A-arc transition of state set I (move(I,a)) : defined as a state set J, where J is the totality of all states that can be reached from a state in I through an A-arc.
For example,
- The initial subset family C is empty [] and is represented by a table
| A subset of | Is marked or not |
|---|---|
- Calculate ε-closure(0) and set T0 = ε-closure(0) = {0,1,2,4,7}.

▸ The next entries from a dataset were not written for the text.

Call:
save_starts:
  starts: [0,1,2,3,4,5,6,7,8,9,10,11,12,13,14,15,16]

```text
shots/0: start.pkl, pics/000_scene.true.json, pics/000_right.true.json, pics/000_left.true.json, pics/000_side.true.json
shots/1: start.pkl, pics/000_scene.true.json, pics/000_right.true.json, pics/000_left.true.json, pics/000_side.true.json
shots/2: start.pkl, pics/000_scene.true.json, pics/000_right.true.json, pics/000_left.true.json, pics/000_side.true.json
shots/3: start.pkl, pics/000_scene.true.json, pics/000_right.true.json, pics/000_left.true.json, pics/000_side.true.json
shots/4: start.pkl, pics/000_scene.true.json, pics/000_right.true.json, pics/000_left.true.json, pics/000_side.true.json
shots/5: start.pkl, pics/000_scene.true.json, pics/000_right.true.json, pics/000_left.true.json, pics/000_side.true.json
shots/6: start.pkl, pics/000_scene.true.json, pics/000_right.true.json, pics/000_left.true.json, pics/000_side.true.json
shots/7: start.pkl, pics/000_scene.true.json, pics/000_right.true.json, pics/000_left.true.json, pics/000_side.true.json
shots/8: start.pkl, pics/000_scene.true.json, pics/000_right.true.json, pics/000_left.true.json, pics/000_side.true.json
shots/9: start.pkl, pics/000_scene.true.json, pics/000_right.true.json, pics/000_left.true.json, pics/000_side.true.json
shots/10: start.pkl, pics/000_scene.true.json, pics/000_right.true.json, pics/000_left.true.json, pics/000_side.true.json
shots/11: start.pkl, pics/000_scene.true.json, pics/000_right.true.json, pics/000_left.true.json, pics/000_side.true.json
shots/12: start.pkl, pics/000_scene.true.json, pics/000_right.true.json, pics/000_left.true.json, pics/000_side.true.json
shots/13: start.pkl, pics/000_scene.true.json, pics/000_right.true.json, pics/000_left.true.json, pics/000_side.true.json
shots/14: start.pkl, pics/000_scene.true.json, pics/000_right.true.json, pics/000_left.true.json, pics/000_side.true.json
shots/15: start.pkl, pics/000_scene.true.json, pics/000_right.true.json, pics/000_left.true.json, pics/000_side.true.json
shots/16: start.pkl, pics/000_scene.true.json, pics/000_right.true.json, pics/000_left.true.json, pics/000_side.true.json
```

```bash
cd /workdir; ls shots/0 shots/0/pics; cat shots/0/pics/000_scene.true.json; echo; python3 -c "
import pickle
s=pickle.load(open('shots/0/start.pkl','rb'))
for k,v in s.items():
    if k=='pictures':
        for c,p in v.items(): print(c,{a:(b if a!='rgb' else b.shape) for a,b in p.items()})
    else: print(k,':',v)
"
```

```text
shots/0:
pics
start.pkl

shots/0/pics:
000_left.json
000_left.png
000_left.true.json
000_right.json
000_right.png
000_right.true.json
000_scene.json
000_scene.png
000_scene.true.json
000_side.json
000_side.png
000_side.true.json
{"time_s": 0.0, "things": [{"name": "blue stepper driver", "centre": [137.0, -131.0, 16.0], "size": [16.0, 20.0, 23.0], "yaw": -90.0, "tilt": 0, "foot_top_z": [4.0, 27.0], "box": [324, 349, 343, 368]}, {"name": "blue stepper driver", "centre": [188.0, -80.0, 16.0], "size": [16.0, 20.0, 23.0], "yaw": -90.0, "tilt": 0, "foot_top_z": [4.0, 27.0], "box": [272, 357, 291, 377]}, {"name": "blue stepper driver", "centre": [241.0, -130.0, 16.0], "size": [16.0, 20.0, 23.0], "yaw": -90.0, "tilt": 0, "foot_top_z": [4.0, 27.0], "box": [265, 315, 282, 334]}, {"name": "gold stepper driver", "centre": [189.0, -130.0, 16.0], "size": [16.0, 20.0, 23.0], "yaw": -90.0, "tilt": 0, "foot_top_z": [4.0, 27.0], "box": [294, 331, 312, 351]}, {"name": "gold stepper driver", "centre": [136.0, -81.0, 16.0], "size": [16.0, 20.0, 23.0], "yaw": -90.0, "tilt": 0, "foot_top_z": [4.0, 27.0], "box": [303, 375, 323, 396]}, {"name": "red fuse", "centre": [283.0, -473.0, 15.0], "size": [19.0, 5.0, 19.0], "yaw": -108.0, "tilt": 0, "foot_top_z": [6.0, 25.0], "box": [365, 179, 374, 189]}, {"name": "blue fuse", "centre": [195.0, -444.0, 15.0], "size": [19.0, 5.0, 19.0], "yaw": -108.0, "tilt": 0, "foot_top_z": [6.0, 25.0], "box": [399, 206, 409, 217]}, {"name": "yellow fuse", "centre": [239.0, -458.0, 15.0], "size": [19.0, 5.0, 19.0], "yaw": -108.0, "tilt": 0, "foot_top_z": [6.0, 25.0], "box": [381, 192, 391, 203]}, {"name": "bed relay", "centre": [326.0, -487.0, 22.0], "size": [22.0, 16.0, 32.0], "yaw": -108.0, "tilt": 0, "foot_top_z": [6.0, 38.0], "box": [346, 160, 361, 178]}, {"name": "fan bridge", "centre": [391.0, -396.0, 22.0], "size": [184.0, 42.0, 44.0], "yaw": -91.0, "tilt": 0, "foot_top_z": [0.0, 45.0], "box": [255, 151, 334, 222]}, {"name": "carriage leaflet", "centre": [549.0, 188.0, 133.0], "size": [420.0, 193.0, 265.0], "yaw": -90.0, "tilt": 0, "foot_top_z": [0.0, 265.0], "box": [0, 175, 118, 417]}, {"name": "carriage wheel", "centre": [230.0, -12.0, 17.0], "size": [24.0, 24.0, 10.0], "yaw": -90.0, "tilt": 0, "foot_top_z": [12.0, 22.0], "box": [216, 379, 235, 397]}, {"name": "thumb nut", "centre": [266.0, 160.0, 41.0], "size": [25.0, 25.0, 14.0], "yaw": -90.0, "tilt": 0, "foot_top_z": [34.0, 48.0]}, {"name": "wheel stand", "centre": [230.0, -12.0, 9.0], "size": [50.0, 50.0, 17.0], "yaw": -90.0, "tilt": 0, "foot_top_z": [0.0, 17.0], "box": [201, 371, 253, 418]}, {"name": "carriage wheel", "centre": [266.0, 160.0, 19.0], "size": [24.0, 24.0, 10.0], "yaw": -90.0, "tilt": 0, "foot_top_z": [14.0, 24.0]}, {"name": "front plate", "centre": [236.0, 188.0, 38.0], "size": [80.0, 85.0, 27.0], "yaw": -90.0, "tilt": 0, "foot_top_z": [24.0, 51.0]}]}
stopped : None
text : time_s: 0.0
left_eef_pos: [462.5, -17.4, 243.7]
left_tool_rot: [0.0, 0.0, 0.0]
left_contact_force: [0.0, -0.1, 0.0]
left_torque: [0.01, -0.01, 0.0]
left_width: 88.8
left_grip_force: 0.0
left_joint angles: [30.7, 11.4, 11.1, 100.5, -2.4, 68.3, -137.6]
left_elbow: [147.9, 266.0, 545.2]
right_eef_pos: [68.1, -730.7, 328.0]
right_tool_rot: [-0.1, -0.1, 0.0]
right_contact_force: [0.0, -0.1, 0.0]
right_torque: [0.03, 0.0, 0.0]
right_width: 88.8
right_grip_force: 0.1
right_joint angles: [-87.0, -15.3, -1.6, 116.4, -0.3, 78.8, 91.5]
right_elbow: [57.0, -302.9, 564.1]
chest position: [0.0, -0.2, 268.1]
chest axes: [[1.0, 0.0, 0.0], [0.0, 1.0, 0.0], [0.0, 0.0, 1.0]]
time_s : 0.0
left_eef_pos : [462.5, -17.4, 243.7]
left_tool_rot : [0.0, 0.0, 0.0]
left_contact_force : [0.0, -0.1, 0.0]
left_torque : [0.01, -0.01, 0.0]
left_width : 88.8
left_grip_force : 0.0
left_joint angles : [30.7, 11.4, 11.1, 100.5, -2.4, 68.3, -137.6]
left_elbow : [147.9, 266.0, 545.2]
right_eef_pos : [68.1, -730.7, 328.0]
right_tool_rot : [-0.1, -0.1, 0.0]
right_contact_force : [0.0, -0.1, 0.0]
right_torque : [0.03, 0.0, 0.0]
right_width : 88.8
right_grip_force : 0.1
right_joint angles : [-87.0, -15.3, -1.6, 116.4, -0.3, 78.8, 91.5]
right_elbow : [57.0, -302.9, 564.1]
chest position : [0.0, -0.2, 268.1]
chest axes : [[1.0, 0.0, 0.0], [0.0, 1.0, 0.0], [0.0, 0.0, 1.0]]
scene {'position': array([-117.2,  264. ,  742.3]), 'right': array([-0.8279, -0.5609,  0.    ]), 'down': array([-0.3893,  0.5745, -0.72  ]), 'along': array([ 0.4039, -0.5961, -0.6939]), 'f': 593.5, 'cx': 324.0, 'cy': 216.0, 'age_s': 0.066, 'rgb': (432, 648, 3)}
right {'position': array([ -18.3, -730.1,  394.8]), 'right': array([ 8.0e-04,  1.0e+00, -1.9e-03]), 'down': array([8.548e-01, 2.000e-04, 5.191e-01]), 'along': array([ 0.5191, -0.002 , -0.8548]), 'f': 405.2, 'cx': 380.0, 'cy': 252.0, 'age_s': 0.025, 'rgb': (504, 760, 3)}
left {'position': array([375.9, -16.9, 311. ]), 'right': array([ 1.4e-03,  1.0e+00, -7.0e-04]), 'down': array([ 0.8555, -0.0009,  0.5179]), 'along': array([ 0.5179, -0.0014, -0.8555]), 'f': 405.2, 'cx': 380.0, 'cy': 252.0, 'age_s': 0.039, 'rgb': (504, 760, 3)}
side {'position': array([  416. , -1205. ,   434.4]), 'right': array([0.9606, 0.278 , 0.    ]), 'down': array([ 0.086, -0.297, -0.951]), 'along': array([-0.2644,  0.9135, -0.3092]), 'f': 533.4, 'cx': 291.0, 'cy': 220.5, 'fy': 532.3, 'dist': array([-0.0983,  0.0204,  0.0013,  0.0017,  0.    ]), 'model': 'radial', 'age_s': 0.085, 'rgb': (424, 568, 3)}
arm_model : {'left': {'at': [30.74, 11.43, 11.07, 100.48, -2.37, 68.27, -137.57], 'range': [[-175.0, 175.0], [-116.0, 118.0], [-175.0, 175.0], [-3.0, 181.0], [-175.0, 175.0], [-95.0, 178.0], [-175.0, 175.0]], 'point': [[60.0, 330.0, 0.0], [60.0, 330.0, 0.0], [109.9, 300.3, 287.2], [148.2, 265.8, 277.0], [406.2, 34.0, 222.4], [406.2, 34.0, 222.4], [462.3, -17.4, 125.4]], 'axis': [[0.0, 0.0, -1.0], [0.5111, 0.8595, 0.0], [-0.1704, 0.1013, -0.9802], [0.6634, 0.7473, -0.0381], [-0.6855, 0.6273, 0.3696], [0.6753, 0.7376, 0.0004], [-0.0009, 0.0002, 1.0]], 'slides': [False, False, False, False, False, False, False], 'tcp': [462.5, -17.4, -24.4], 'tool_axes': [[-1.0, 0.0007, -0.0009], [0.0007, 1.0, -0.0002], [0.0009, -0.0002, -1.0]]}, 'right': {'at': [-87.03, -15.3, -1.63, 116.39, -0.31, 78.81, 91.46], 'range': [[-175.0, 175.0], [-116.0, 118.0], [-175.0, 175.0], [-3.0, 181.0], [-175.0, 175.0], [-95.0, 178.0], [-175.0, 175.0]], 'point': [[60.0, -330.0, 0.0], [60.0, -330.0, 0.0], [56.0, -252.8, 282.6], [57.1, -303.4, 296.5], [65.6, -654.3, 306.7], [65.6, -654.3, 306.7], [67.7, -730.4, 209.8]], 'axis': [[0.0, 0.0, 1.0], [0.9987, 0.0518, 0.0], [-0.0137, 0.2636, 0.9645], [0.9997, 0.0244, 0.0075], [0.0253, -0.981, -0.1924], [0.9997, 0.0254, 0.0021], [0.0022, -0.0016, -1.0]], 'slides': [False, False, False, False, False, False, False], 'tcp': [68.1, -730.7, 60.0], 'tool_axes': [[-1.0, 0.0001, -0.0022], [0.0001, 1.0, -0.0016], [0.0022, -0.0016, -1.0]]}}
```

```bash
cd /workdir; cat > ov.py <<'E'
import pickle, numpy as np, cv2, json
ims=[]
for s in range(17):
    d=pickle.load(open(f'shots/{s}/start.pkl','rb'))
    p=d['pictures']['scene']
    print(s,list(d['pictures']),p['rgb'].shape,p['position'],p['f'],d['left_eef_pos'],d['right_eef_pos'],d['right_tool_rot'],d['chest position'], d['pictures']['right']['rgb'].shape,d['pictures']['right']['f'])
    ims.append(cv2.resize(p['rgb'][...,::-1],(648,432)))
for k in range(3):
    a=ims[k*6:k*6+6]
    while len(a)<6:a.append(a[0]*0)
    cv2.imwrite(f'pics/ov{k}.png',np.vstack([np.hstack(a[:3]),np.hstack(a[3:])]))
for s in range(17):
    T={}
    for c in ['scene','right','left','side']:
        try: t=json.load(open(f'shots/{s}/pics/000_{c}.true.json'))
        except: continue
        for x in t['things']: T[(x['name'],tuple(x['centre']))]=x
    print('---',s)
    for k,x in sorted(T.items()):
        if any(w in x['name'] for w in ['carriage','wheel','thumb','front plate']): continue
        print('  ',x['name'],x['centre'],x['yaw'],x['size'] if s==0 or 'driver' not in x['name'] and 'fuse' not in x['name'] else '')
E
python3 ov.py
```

| A subset of | Is marked or not |
|---|---|
| T0 = {0,1,2,4,7} | 0 |
- Mark T0,
Closure (move(T0,a)) = {1,2,3,4,6,7,8};
Closure (T2 = ε-closure(move(T0,b)) = {1,2,4,5,6,7});
| A subset of | Is marked or not |
|---|---|
| T0 = {0,1,2,4,7} | 1 |
| T1 = {1,2,3,4,6,7,8} | 0 |
| ,2,4,5,6,7 T2 = {1} | 0 |
- Mark T1,
The T3 = epsilon – closure (move) (T1, a) =,2,3,4,6,7,8 {1}, namely the T1, T1 is in C
Closure (move(T1,b)) = {1,2,4,5,6,7};
| A subset of | Is marked or not |
|---|---|
| T0 = {0,1,2,4,7} | 1 |
| T1 = {1,2,3,4,6,7,8} | 1 |
| ,2,4,5,6,7 T2 = {1} | 0 |
| ,2,4,5,6,7,9 T3 = {1} | 0 |
- Mark T2,
The T4 = epsilon – closure (move) (T2, a) =,2,3,4,6,7,8 {1}, namely the T1, T1 is in C
The T4 = epsilon – closure (move (T2, b)) =,2,4,5,6,7 {1}, namely T2, T2 have in C
| A subset of | Is marked or not |
|---|---|
| T0 = {0,1,2,4,7} | 1 |
| T1 = {1,2,3,4,6,7,8} | 1 |
| ,2,4,5,6,7 T2 = {1} | 1 |
| ,2,4,5,6,7,9 T3 = {1} | 0 |
- Mark T3,
The T4 = epsilon – closure (move) (T3, a) =,2,3,4,6,7,8 {1}, namely the T1, T1 is in C
Closure (move(T3,b)) = {1,2,4,5,6,7,10};
| A subset of | Is marked or not |
|---|---|
| T0 = {0,1,2,4,7} | 1 |
| T1 = {1,2,3,4,6,7,8} | 1 |
| ,2,4,5,6,7 T2 = {1} | 1 |
| ,2,4,5,6,7,9 T3 = {1} | 1 |
| ,2,4,5,6,7,10 T4 = {1} | 0 |
- Marker T4,
The T4 = epsilon – closure (move) (T4, a) =,2,3,4,6,7,8 {1}, namely the T1, T1 is in C
The T4 = epsilon – closure (move (T4, b)) =,2,4,5,6,7 {1}, namely T2, T2 have in C
| A subset of | Is marked or not |
|---|---|
| T0 = {0,1,2,4,7} | 1 |
| T1 = {1,2,3,4,6,7,8} | 1 |
| ,2,4,5,6,7 T2 = {1} | 1 |
| ,2,4,5,6,7,9 T3 = {1} | 1 |
| ,2,4,5,6,7,10 T4 = {1} | 1 |
All subsets in C have been labeled, and the algorithm is over. Five subsets are constructed
,1,2,4,7 T0 = {0} T1 =,2,3,4,6,7,8 {1} T2 =,2,4,5,6,7 {1} T3, T4,2,4,5,6,7,9 {1} = =,2,4,5,6,7,10 {1}
Then the DFA M constructed by NFA N in FIG. 3.6 is as follows:
(1) S = {[T0],[T1],[T2],[T3],[T4]}
(2) the ∑ = {a, b}
(3)
D([T0],a)=[T1]
D([T0],b)=[T2]
D([T1],a)=[T1]
D([T1],b)=[T3]
D([T2],a)=[T1]
D([T2],b)=[T2]
D([T3],a)=[T1]
D([T3],b)=[T4]
D([T4],a)=[T1]
D([T4],b)=[T2]
(4) S0=[T0]
(5) ST=[T4]
To facilitate writing, rename [T0],[T1],[T2],[T3],[T4] and represent them as 0, 1, 2, 3, and 4 respectively. The state transition diagram of DFA M is shown in FIG. 3.8
conclusion
Subset method simply means adding the first subset of subset family C by ε-closure(0).
Traversal of subsets in subset C.
For each unlabeled subset Ti, mark Ti first, and then perform ε-closure(move(Ti, I)) operation for each input character I of Ti.
If the operation produces a new subset, the new subset is added to the subset family C.
If all members of C are labeled, the algorithm ends.